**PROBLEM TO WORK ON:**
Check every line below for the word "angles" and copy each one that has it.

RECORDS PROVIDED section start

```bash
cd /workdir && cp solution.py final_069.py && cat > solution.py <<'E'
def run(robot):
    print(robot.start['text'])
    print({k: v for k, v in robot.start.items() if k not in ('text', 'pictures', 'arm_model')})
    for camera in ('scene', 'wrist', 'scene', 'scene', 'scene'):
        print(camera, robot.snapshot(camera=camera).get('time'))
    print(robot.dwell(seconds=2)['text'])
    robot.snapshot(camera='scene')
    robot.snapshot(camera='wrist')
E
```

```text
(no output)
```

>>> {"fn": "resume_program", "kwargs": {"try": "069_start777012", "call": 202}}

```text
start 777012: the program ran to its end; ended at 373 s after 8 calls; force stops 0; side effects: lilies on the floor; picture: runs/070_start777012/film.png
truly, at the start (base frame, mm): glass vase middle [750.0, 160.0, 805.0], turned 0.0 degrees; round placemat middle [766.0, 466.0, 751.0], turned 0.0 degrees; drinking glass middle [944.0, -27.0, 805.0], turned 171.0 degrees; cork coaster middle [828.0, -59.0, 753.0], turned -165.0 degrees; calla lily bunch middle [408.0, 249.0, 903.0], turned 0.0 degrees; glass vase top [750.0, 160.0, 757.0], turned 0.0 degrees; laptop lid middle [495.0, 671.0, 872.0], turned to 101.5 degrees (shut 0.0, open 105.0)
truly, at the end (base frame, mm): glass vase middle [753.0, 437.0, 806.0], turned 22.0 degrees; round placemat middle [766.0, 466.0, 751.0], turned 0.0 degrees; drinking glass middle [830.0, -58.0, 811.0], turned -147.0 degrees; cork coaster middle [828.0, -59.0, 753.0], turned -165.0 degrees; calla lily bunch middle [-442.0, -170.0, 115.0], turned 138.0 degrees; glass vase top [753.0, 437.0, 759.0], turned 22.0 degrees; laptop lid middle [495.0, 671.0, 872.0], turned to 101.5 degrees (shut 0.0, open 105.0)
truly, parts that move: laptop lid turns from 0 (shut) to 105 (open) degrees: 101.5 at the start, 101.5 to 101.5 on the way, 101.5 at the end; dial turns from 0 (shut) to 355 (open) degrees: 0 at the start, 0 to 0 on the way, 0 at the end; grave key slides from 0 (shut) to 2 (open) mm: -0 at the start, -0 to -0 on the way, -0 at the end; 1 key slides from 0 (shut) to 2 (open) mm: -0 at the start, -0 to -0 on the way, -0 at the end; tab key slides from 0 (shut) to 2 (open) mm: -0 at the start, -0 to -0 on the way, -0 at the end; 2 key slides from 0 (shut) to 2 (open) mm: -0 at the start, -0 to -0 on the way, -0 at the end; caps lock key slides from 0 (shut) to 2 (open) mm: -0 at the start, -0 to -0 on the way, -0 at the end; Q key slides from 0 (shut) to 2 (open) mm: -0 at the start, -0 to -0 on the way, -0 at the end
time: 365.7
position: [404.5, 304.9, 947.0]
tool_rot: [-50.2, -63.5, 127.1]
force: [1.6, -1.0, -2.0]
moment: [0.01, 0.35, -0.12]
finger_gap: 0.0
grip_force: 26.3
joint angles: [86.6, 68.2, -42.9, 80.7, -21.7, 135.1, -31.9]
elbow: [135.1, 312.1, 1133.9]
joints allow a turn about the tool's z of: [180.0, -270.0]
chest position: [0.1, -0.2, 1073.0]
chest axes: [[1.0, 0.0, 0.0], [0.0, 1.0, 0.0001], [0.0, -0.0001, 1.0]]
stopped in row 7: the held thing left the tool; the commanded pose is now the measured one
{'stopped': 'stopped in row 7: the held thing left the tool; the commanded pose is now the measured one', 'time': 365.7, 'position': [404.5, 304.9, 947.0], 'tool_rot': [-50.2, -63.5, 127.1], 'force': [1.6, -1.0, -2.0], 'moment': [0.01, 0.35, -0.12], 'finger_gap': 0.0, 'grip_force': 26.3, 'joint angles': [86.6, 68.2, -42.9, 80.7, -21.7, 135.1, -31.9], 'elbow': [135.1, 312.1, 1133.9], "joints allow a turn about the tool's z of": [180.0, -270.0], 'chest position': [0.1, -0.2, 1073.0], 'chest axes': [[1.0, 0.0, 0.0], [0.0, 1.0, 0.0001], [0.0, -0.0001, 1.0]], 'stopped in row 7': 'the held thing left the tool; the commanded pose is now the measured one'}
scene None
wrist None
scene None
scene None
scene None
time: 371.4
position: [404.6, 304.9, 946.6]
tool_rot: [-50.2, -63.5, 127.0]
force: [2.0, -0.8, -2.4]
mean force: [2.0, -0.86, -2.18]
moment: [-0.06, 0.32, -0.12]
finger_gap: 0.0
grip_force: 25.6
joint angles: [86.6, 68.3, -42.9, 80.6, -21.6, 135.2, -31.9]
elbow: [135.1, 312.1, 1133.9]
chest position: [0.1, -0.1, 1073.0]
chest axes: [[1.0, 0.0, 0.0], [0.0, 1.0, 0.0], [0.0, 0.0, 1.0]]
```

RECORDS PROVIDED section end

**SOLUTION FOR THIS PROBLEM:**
joint angles: [86.6, 68.2, -42.9, 80.7, -21.7, 135.1, -31.9]
{'stopped': 'stopped in row 7: the held thing left the tool; the commanded pose is now the measured one', 'time': 365.7, 'position': [404.5, 304.9, 947.0], 'tool_rot': [-50.2, -63.5, 127.1], 'force': [1.6, -1.0, -2.0], 'moment': [0.01, 0.35, -0.12], 'finger_gap': 0.0, 'grip_force': 26.3, 'joint angles': [86.6, 68.2, -42.9, 80.7, -21.7, 135.1, -31.9], 'elbow': [135.1, 312.1, 1133.9], "joints allow a turn about the tool's z of": [180.0, -270.0], 'chest position': [0.1, -0.2, 1073.0], 'chest axes': [[1.0, 0.0, 0.0], [0.0, 1.0, 0.0001], [0.0, -0.0001, 1.0]], 'stopped in row 7': 'the held thing left the tool; the commanded pose is now the measured one'}
joint angles: [86.6, 68.3, -42.9, 80.6, -21.6, 135.2, -31.9]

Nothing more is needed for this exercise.